Oleh Rusdi
Sufi
Perang
Belanda di Aceh yang meletus sejak tahun 1873 hingga awal abad XX belum
berakhir. Berbagai upaya dilakukan untuk dapat mengakhiri perang yang telah
banyak memakan korban, baik di pihak Aceh maupun di pihak Belanda sendiri.

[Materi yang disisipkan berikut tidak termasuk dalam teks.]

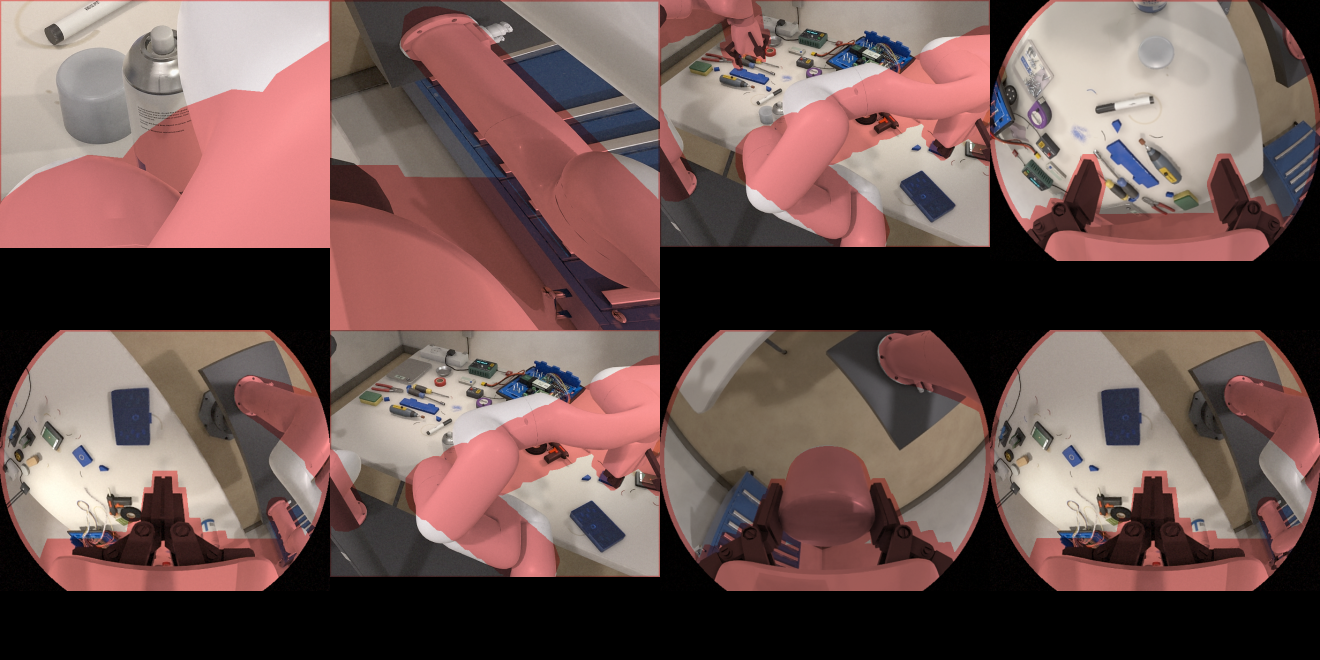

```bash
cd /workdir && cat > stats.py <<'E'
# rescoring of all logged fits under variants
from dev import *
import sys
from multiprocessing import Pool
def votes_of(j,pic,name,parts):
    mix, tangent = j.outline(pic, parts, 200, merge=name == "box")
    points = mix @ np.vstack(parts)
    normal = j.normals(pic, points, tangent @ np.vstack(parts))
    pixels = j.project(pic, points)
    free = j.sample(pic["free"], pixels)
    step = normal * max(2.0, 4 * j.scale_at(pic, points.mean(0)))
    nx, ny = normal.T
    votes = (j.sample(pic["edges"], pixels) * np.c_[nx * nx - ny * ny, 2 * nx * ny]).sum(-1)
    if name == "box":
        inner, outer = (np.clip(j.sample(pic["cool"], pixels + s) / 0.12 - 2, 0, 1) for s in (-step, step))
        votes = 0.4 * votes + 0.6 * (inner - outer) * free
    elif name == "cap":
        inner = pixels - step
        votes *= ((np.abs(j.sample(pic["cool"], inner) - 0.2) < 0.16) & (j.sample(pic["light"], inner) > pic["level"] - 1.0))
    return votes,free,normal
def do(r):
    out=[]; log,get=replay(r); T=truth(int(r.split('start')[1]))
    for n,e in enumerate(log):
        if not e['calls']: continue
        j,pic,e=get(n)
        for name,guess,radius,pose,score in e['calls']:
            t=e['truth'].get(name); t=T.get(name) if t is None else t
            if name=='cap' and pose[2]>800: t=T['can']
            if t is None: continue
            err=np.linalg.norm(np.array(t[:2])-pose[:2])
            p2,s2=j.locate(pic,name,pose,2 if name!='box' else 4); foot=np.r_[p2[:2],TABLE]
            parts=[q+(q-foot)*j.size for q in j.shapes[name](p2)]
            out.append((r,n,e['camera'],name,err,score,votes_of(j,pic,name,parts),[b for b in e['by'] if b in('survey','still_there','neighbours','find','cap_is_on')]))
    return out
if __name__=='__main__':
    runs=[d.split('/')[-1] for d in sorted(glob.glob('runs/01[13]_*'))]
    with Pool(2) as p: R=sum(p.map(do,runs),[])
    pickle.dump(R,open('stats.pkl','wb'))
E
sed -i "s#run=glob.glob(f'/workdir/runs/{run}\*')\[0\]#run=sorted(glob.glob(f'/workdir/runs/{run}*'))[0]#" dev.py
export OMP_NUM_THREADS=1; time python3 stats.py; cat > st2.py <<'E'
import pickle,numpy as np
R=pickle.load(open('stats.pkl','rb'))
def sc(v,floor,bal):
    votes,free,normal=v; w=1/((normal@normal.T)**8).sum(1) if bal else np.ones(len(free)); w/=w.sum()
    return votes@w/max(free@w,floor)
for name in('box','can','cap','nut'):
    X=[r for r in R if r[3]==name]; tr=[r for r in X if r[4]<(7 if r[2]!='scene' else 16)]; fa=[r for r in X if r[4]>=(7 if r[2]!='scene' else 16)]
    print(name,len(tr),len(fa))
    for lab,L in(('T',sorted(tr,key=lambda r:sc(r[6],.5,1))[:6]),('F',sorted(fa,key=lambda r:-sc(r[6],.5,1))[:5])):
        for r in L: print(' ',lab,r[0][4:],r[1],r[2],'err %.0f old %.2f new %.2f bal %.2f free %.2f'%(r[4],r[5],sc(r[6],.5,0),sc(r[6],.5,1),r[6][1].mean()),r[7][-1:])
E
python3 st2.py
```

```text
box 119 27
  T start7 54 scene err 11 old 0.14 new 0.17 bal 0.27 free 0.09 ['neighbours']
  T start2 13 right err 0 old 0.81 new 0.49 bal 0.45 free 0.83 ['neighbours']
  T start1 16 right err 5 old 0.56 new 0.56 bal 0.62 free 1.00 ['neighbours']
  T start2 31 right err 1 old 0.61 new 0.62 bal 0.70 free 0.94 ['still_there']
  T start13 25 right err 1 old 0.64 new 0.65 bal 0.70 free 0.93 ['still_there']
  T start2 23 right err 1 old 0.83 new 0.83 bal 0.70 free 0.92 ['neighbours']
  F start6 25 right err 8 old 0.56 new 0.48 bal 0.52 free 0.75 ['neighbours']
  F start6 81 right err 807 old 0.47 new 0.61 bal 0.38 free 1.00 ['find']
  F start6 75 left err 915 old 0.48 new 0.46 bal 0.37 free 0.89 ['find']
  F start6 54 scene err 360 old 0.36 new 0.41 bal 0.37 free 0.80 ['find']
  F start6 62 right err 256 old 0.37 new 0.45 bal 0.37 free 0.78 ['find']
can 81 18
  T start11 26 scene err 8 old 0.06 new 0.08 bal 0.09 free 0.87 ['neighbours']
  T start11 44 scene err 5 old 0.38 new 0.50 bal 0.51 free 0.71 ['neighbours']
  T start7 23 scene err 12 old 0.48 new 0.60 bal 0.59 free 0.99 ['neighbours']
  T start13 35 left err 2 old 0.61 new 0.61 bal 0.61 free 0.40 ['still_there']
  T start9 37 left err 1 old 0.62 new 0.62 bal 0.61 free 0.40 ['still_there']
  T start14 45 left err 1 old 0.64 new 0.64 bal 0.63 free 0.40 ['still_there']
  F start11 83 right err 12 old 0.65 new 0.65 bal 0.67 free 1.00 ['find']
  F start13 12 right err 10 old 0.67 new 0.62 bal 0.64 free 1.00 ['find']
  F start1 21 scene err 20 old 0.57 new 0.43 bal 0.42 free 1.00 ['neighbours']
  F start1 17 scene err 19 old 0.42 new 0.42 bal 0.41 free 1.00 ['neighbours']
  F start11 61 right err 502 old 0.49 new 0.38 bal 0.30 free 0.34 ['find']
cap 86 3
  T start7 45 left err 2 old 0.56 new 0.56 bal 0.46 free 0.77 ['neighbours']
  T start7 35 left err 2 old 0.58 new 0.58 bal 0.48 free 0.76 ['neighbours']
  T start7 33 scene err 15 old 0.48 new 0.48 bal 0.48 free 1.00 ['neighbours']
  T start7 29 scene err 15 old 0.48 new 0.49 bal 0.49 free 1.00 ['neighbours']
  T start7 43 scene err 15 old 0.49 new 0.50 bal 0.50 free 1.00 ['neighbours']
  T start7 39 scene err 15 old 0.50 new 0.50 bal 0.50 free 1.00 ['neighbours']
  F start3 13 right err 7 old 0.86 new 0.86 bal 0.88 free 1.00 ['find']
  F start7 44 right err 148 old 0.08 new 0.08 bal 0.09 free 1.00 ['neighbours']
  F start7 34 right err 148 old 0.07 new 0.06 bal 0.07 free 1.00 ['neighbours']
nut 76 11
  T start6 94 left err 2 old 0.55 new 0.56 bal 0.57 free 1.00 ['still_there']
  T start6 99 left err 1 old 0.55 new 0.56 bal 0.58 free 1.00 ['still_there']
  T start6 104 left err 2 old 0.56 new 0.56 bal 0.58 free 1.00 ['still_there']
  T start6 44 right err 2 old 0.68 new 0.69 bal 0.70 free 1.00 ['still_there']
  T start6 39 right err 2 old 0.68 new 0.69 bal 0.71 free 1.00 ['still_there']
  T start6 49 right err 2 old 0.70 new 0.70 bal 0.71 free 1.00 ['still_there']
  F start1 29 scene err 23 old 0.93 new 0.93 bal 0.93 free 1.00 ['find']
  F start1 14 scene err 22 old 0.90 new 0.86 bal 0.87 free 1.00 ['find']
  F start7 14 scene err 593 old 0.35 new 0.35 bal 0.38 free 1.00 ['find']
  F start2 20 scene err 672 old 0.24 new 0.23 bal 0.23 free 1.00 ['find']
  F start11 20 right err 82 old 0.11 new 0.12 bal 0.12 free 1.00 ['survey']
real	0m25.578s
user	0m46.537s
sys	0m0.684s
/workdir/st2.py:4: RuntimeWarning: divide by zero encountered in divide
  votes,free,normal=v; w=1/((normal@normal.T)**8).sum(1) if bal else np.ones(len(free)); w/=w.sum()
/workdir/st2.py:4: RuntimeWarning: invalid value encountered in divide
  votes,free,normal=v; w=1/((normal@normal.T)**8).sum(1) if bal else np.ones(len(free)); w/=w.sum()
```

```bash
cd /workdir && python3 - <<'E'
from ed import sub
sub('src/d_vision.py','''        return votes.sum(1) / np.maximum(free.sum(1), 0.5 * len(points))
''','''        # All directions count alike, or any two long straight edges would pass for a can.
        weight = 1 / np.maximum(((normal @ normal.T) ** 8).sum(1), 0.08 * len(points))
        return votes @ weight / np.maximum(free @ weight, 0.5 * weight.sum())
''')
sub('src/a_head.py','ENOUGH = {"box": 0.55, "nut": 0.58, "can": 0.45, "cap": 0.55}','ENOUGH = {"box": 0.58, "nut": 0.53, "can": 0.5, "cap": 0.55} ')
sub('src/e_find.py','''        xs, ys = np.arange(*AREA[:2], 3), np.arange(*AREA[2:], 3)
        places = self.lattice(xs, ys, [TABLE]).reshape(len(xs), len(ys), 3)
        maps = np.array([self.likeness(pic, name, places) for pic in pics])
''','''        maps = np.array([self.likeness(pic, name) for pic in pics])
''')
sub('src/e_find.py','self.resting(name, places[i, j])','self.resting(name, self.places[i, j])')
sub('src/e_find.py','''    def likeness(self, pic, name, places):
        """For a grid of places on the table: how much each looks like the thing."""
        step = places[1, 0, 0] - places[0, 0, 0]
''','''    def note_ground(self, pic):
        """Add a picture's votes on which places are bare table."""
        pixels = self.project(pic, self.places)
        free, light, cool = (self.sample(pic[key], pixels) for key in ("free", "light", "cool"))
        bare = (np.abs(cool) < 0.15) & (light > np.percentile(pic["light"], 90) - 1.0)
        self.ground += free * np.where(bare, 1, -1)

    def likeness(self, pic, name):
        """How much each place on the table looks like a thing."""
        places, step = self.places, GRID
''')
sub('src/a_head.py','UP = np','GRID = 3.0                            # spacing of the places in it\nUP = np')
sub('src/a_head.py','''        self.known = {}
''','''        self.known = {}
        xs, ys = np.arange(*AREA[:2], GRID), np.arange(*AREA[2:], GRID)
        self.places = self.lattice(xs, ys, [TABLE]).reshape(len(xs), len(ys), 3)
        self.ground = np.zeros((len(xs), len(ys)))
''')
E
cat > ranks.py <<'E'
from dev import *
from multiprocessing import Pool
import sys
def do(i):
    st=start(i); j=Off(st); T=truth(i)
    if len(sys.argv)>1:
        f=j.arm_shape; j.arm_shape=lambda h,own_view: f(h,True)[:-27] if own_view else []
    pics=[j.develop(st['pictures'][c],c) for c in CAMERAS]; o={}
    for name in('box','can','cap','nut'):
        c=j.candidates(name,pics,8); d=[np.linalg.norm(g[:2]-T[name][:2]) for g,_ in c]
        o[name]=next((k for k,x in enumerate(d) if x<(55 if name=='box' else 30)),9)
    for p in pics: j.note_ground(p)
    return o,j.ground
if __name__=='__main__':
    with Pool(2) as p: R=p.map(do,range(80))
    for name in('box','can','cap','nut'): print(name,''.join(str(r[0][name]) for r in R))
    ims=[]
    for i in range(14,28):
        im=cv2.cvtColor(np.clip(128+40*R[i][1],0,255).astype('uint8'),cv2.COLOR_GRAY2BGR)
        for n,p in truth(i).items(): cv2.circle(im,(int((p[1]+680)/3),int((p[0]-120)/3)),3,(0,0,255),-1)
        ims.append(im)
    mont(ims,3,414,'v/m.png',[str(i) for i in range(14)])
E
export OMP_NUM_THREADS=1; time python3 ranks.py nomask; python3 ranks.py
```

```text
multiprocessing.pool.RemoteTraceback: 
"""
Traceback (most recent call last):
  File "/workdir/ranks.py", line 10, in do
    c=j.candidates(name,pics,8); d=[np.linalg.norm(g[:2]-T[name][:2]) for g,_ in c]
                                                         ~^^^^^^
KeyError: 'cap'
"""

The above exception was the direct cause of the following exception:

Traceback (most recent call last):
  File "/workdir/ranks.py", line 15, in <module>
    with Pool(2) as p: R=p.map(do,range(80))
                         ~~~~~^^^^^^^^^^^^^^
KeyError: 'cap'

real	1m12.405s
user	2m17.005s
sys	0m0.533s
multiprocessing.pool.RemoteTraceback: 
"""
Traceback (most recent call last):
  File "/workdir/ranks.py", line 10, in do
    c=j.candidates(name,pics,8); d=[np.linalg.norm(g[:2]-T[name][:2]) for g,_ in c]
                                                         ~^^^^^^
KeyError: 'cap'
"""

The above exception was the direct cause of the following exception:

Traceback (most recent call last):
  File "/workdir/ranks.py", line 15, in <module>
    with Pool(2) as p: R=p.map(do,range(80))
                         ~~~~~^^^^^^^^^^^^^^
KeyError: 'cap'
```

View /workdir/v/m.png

Menjelang akhir abad XIX dan pada awal abad XX, Belanda melaksanakan suatu
tindakan kekerasan melalui sebuah pasukan elit yang mereka namakan het korps
marechaussee (pasukan marsose).
Pasukan ini
dari serdadu-serdadu pilihan yang memiliki keberanian dan semangat tempur yang
tinggi, dengan tugas untuk melacak dan mengejar para pejuang Aceh melawan
Belanda ke segenap pelosok daerah Aceh. Mereka akan membunuh para pejuang Aceh
yang berhasil ditemukan atau setidaknya membuang ke luar daerah Aceh.
Dengan cara
kekerasan ini Belanda mengharapkan rakyat atau para pejuang akan takut dan
menghentikan perlawanan Belanda. Namun apa yang terjadi ? Akibat tindakan
kekerasan tersebut telah menimbulkan rasa benci dan dendam yang sangat mendalam
bagi para pejuang Aceh yang bersisa, lebih-lebih bagi keluarga mereka
tinggalkan, ayah, anak, menantu, sanak keluarga atau kawomnya yang telah
menjadi korban keganasan pihak Belanda.
Untuk
membalas tindakan kekerasan yang dilakukan oleh Belanda tersebut para pejuang
Aceh melakukan suatu cara yang kemudian diistilahkan oleh Belanda dengan nama Atjeh
Moorden atau het is een typische Atjeh Moord, Suatu
pembunuhan khas Aceh yang orang Aceh sendiri menyebutnya poh kaphe
(bunuh kafir). Di sini para
pejuang Aceh tidak lagi melakukan peperangan secara bersama-sama atau
berkelompok, tetapi secara perseorangan.
Dengan nekad
seseorang melakukan penyerangan terhadap orang-orang Belanda apakah ia serdadu,
orang dewasa, perempuan atau anak-anak sekalipun menjadi sasaran untuk dibunuh.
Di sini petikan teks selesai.